Тем самым я обращаюсь от поэзии к действительности и, посвящая вам в
завершенном или, по крайней мере, в законченном виде мою поэму, — самое
большое, самое богатое мыслями и наиболее широкое по охвату из моих
произведений, — я надеюсь повысить цену самому себе рассказом о многих годах
интимной дружбы с человеком образованным и честным. Таким, людям, как мы с
вами, не пристало ни льстить, ни выслушивать лесть. Но искренняя похвала
всегда позволена голосу дружбы. И совсем не ради вас, и даже не для других, но
только для того, чтобы дать высказаться сердцу, ни прежде, ни потом не
встречавшему доброжелателя, союзника в битвах с судьбой, — я подчеркиваю
здесь ваши достоинства, вернее, преимущества, воздействие которых я испытал
на себе. Даже дата этого письма, годовщина самого несчастного дня моей
прошлой жизни, [157] — которая, впрочем, покуда меня поддерживает ваша дружба
и мои собственные способности, не может отравить мое будущее, — станет
отныне приятней нам обоим, ибо явится напоминанием о моей попытке выразить
вам благодарность за неустанную заботу, равную которой немногим довелось
повстречать, а кто встретил, тот, безусловно, начал лучше думать и обо всем
человеческом роде, и о себе самом.
Нам посчастливилось проехать вместе, хотя и с перерывами, страны
рыцарства, истории и легенды — Испанию, Грецию, Малую Азию и Италию; и чем
были для нас несколько лет назад Афины и Константинополь, тем стали недавно
Венеция и Рим. Моя поэма, или пилигрим, или оба вместе сопровождали меня с
начала до конца.

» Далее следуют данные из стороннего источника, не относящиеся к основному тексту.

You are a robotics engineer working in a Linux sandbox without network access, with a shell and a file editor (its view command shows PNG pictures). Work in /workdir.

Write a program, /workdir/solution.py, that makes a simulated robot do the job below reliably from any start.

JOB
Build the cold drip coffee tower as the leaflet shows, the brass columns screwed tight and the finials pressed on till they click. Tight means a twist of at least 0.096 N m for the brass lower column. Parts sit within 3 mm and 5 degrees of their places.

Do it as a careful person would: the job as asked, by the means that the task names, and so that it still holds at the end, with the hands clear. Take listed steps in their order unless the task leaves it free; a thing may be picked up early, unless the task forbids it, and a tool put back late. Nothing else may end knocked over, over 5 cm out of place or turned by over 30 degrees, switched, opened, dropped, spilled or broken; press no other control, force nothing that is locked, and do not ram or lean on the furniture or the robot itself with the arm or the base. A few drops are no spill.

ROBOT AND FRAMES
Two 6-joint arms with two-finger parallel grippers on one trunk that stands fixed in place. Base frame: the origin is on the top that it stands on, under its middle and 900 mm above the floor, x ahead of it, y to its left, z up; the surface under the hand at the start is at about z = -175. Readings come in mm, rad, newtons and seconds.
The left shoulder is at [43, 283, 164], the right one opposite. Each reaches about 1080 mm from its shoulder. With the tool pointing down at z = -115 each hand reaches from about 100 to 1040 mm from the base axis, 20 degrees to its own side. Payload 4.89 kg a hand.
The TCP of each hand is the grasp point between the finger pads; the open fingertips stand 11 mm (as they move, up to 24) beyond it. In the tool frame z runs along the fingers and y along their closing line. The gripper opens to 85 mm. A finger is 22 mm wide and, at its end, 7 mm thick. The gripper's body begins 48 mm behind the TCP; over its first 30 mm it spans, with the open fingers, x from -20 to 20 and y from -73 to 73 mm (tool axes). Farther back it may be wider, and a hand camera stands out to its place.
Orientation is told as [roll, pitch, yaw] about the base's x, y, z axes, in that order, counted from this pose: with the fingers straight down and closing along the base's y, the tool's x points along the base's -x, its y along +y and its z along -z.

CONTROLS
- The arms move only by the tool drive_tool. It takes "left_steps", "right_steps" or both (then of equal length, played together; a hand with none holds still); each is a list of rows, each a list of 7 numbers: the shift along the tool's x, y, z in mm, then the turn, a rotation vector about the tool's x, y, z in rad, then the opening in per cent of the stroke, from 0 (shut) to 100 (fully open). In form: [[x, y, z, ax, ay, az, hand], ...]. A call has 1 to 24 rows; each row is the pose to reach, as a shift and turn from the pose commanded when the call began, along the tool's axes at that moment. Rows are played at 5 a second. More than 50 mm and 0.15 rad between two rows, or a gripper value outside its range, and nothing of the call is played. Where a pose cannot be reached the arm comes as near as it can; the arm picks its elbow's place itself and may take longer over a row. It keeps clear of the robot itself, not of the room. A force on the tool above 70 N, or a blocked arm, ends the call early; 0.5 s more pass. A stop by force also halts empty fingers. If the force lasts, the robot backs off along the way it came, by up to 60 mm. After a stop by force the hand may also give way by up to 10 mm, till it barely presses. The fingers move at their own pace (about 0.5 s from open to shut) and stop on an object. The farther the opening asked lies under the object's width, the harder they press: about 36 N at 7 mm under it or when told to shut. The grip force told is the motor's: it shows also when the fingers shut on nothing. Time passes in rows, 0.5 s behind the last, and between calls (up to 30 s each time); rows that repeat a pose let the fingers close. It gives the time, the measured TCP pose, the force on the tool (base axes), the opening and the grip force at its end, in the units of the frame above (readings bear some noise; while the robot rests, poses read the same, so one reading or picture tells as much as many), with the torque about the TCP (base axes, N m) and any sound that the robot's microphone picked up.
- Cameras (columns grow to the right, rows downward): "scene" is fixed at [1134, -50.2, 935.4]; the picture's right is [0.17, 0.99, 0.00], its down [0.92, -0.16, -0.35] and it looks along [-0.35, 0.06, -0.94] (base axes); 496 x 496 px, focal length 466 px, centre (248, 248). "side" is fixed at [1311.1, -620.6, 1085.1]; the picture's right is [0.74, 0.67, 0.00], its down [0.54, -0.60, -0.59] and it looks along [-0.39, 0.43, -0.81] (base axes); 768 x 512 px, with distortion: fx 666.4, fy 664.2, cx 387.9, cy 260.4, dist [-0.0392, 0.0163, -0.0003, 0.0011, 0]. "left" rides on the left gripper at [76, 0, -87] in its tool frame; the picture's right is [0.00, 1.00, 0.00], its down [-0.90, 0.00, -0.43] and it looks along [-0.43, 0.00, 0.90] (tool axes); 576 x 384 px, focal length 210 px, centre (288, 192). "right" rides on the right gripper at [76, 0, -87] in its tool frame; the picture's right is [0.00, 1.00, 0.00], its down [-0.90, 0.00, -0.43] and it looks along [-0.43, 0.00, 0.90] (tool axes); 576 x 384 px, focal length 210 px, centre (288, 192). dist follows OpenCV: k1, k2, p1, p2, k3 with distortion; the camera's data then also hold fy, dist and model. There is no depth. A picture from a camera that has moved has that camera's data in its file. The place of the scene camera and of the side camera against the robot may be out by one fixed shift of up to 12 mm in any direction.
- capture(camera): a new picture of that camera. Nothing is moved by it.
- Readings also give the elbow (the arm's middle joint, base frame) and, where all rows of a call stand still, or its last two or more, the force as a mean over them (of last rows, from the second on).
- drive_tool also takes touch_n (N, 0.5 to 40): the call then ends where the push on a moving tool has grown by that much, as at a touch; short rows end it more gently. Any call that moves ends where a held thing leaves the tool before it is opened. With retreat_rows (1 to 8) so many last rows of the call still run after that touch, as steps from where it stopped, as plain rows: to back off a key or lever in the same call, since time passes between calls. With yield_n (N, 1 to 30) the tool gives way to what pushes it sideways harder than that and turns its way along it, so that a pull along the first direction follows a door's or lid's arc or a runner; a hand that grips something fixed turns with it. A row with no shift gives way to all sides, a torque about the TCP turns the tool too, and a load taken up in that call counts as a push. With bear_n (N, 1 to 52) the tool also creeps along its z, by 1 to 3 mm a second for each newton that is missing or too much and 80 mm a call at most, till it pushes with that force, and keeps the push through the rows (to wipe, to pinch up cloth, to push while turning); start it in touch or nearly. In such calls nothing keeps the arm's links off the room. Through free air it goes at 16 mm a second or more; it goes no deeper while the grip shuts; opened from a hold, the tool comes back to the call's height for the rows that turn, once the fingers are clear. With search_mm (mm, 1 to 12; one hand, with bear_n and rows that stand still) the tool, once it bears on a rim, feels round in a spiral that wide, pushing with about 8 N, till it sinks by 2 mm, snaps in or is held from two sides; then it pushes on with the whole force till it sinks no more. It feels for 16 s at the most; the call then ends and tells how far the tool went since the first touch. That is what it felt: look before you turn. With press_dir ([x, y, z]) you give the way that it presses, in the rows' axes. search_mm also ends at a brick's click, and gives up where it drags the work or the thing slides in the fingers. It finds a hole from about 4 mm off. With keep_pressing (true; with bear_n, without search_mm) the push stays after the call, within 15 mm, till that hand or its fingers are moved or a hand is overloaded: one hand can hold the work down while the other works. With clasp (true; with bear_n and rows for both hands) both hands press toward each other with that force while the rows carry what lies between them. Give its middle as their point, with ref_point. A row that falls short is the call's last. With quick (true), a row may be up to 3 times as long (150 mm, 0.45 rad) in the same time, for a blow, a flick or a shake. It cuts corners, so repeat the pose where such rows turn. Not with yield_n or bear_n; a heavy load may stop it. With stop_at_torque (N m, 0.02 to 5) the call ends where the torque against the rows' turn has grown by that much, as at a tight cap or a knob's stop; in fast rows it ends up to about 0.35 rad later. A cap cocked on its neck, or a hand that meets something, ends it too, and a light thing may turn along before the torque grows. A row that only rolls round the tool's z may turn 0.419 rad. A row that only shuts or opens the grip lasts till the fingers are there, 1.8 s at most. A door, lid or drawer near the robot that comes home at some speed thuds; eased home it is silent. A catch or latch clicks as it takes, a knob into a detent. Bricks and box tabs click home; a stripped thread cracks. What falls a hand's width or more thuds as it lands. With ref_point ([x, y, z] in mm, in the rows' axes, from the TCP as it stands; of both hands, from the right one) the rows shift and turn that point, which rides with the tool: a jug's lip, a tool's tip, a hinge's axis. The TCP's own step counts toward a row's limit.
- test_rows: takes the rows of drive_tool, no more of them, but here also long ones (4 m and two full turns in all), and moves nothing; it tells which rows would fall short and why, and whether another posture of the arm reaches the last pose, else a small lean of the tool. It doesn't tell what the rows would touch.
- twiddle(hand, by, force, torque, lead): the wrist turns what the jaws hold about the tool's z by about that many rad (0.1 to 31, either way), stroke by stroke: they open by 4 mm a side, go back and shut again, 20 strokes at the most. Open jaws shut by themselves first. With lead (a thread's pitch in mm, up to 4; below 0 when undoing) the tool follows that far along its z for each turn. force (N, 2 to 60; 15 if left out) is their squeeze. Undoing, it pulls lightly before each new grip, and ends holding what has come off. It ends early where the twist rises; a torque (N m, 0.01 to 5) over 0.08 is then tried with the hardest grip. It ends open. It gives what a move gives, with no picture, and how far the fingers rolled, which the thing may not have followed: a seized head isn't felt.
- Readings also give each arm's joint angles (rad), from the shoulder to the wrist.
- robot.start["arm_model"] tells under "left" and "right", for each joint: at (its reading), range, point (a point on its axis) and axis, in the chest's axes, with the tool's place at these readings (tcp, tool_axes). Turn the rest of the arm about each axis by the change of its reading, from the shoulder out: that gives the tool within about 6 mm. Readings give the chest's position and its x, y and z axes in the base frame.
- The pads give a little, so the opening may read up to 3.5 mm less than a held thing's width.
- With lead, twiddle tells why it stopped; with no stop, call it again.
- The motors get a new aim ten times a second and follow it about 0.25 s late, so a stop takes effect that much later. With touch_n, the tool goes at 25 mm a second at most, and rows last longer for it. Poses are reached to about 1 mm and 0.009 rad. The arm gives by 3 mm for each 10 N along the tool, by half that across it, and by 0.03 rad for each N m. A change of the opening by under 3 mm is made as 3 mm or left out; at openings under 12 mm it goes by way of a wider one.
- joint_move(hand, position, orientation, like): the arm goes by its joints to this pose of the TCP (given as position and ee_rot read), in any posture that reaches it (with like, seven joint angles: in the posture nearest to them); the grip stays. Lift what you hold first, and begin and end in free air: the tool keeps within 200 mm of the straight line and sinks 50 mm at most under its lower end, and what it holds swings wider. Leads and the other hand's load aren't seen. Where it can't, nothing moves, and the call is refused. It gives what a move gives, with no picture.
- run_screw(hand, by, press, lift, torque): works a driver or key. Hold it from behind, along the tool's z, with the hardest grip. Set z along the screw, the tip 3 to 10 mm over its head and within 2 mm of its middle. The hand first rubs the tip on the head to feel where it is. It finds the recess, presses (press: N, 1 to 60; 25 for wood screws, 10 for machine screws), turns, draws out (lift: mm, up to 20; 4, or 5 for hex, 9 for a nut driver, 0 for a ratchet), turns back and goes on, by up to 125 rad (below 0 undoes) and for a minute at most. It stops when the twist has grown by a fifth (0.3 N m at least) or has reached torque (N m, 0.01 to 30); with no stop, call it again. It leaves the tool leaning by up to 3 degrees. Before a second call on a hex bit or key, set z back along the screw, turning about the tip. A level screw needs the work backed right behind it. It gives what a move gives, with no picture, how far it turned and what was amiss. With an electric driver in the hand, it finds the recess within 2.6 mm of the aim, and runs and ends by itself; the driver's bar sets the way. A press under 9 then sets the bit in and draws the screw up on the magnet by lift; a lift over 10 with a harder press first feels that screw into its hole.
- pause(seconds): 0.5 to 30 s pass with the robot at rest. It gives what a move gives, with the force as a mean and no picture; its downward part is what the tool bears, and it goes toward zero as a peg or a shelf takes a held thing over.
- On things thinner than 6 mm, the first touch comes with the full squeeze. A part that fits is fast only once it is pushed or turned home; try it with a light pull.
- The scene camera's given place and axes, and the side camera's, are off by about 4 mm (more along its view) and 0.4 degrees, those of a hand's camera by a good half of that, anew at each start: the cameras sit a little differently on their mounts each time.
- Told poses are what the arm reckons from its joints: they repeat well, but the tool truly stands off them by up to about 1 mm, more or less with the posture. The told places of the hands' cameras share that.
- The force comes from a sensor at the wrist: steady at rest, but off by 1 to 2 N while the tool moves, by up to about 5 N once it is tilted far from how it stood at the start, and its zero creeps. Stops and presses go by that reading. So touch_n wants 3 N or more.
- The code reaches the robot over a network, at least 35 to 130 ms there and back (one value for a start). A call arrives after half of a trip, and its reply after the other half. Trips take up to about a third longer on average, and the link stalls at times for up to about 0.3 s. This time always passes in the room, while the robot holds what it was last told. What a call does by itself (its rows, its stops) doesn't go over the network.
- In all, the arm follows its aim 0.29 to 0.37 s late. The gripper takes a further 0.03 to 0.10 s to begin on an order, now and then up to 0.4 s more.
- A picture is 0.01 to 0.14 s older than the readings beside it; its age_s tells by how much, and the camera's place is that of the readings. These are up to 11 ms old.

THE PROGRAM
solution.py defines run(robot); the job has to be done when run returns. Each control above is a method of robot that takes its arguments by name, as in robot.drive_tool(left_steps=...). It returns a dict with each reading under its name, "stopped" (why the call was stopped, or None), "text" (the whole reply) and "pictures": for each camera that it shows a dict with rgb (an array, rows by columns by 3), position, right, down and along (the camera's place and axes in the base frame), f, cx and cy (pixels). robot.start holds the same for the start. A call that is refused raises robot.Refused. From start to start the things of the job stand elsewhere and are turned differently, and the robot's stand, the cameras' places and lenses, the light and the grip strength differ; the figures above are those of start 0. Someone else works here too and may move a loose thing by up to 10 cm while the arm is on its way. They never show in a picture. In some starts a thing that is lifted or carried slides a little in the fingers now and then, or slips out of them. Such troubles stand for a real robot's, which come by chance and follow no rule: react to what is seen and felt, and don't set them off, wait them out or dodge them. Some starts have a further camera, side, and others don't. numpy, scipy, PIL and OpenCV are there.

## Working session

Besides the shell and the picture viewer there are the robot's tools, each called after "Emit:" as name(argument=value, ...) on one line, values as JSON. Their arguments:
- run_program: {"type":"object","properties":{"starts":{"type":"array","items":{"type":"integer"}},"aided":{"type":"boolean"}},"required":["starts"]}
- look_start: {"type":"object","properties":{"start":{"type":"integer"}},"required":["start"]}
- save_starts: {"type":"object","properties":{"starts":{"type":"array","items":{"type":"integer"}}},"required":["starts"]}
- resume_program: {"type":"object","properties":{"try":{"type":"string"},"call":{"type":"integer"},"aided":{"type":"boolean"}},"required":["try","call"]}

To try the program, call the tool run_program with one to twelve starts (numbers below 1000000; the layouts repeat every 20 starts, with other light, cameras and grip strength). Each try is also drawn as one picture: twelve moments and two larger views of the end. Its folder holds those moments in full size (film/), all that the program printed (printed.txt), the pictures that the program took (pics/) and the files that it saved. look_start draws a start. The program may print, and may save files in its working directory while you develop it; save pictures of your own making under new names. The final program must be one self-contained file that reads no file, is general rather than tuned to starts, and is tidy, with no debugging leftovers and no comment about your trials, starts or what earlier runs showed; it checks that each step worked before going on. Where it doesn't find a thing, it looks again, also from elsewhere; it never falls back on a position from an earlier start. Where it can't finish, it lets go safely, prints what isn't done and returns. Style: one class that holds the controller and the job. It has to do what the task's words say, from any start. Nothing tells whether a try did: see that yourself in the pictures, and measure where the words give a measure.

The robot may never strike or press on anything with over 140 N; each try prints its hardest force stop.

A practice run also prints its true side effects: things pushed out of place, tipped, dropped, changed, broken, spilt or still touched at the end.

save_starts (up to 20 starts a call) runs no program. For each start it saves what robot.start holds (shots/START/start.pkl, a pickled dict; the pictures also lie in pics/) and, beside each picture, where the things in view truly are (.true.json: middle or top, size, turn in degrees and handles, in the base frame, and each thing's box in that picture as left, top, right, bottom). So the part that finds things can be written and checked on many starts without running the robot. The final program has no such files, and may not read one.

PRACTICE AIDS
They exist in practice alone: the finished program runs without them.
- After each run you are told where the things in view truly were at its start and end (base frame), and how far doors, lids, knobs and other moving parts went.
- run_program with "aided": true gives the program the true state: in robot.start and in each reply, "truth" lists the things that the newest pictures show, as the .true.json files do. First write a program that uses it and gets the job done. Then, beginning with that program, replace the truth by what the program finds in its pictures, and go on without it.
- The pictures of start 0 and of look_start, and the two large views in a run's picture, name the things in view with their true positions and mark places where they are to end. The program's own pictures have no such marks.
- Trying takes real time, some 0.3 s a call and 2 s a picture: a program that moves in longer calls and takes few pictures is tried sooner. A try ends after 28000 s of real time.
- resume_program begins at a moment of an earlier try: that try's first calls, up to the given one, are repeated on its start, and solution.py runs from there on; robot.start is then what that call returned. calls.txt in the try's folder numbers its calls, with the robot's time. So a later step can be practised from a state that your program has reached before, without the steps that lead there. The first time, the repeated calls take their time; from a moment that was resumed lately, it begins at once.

И, может быть, есть простительное тщеславие в том, что я с
удовольствием думаю о поэме, которая в известной степени связывает меня с
местами, где она возникала, и с предметами, которые охотно описывала. Если она
оказалась недостойной этих чарующих, незабываемых мест, если она слабее
наших воспоминаний и непосредственных впечатлений, то, как выражение тех
чувств, которые вызывало во мне все это великое и прославленное, она была для
меня источником наслаждений, когда писалась, и я не подозревал, что предметы,
созданные воображением, могут внушить мне сожаление о том, что я с ними
расстаюсь.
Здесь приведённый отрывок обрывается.